I use SQLAlchemy Engine to create some functions and triggers, but I did not want to mix Python and SQL, so I have created a separate file for my SQL statements, I read the content

Solution 1:

I believe you may have mixed the BEGIN SQL command (a Postgresql extension) and a PL/pgSQL block. The SQL command DO executes an anonymous code block, as if it were an anonymous function with no parameters and returning void. In other words in

DO $$
BEGIN
    ...
END;
$$;

the BEGIN / END; pair denotes the code block, not a transaction. It is worth noting that starting from Postgresql version 11 it is possible to manage transactions in a DO block, given that it is not executed in a transaction block, but the commands for that are COMMIT and ROLLBACK, not the keyword END.
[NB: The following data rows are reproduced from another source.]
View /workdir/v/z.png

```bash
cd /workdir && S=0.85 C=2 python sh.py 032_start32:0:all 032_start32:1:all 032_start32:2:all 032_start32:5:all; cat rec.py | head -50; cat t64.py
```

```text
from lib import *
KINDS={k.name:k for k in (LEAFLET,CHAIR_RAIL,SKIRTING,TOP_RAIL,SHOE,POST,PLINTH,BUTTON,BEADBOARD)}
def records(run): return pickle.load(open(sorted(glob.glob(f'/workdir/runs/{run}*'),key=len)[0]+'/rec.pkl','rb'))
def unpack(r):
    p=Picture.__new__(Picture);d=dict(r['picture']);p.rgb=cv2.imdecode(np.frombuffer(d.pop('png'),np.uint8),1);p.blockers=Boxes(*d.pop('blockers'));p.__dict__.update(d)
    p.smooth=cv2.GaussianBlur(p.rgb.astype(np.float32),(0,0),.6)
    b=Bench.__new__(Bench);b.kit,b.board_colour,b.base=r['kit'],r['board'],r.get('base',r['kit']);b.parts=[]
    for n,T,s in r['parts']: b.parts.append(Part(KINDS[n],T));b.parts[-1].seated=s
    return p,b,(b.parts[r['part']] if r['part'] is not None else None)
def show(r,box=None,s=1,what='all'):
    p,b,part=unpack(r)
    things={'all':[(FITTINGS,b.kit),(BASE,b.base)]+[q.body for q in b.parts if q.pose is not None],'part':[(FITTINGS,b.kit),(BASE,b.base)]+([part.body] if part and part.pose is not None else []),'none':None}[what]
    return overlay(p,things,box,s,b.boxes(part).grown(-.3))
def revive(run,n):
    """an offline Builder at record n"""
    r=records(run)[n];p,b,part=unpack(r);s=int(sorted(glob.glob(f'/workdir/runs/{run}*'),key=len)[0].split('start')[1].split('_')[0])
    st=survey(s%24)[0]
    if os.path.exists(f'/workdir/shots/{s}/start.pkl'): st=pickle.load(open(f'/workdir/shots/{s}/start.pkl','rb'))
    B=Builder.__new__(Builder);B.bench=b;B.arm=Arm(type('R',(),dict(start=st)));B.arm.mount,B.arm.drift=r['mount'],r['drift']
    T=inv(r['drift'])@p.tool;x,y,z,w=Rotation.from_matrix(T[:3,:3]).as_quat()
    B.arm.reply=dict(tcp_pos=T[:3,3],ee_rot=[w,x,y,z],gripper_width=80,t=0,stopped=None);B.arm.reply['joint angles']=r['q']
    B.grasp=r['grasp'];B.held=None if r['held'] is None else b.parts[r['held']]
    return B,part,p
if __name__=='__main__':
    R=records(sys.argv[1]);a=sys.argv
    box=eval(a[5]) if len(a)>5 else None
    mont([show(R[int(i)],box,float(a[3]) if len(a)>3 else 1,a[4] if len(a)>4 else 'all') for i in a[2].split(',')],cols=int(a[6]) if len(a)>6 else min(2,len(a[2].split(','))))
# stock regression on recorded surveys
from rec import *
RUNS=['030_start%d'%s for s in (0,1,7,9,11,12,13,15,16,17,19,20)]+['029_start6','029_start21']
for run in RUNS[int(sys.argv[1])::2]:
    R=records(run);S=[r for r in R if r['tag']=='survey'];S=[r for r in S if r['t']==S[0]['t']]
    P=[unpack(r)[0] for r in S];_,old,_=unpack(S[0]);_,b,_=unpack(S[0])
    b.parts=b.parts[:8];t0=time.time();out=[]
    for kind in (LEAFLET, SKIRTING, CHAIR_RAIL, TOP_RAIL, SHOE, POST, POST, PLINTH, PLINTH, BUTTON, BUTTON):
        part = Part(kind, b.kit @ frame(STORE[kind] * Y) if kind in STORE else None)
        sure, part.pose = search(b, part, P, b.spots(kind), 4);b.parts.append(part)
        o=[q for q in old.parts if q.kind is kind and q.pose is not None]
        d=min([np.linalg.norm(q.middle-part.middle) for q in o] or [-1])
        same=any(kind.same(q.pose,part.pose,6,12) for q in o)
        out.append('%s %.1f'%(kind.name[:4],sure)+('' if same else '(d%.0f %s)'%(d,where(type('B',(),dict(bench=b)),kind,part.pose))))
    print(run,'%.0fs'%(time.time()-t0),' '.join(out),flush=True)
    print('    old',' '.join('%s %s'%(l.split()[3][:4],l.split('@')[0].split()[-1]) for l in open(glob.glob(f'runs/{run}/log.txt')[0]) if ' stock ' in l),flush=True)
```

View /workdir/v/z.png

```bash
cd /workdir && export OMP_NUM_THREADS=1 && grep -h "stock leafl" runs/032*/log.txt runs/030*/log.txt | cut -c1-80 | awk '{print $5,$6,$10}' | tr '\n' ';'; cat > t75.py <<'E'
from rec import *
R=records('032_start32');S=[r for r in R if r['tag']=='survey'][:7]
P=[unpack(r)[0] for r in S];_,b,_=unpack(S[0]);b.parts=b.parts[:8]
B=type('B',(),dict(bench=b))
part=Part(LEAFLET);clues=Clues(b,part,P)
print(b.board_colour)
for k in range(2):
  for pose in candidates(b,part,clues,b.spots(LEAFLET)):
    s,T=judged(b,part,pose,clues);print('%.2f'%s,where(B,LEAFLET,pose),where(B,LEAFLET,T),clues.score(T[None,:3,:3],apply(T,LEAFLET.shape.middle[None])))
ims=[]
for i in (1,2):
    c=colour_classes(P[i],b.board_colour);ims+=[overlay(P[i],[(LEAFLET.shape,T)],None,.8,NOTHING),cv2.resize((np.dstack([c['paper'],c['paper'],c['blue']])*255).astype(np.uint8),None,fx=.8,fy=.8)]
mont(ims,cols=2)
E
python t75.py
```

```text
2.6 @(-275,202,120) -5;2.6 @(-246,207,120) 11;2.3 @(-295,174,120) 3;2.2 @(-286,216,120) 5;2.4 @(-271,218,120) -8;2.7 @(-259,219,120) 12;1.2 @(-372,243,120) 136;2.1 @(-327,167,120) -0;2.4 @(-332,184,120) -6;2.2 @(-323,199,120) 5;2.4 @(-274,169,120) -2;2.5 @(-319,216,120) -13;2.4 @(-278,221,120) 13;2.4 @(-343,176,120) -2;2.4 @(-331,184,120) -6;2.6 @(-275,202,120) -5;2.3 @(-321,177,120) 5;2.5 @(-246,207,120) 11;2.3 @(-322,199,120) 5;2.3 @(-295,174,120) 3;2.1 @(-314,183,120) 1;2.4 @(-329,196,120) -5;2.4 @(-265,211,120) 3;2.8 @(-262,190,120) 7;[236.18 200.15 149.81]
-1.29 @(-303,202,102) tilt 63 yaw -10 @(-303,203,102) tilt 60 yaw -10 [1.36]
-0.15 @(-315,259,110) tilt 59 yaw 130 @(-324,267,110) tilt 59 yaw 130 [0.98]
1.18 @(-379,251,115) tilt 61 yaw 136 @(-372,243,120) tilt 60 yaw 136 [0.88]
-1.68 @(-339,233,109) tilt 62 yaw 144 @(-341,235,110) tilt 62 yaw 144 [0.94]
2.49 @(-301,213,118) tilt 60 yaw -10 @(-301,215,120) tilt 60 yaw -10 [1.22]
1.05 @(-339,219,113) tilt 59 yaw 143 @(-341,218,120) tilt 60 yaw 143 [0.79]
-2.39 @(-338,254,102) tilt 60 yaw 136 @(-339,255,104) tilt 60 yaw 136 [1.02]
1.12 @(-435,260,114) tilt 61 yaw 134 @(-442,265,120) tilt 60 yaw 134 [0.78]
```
The problem then is that your changes are not committed, though your commands clearly are executed – as proven by the error, if not running with suitable privileges. This issue is caused by how SQLAlchemy autocommit feature works. In short, it inspects your statement / command and tries to determine if it is a data changing operation, or a DDL statement. This works for the basic operations such as INSERT, DELETE, UPDATE, and the like, but is not perfect. In fact it is impossible for it to always correctly determine if a statement changes data; for example SELECT my_mutating_procedure() is such a statement. So it needs some help, if doing more complex operations. One way is to instruct the autocommit machinery that it should commit by wrapping the SQL string in a text() construct and using execution_options():

engine.execute(text("SELECT my_mutating_procedure()").
               execution_options(autocommit=True))

It is also possible to explicitly instruct SQLAlchemy that the command is a literal DDL statement using the DDL construct:

from sqlalchemy.schema import DDL

def execute_sql_file(engine, path):
    try:
        with open(path) as file:
            stmt = file.read()

        # Not strictly DDL, but a series of DO commands that execute DDL
        ddl_stmt = DDL(stmt)
        engine.execute(ddl_stmt)

    except ProgrammingError:
        raise MyCustomError

    except FileNotFoundError:
        raise MyCustomError

As to why it works with pgAdmin, it probably by default commits, if no error was raised.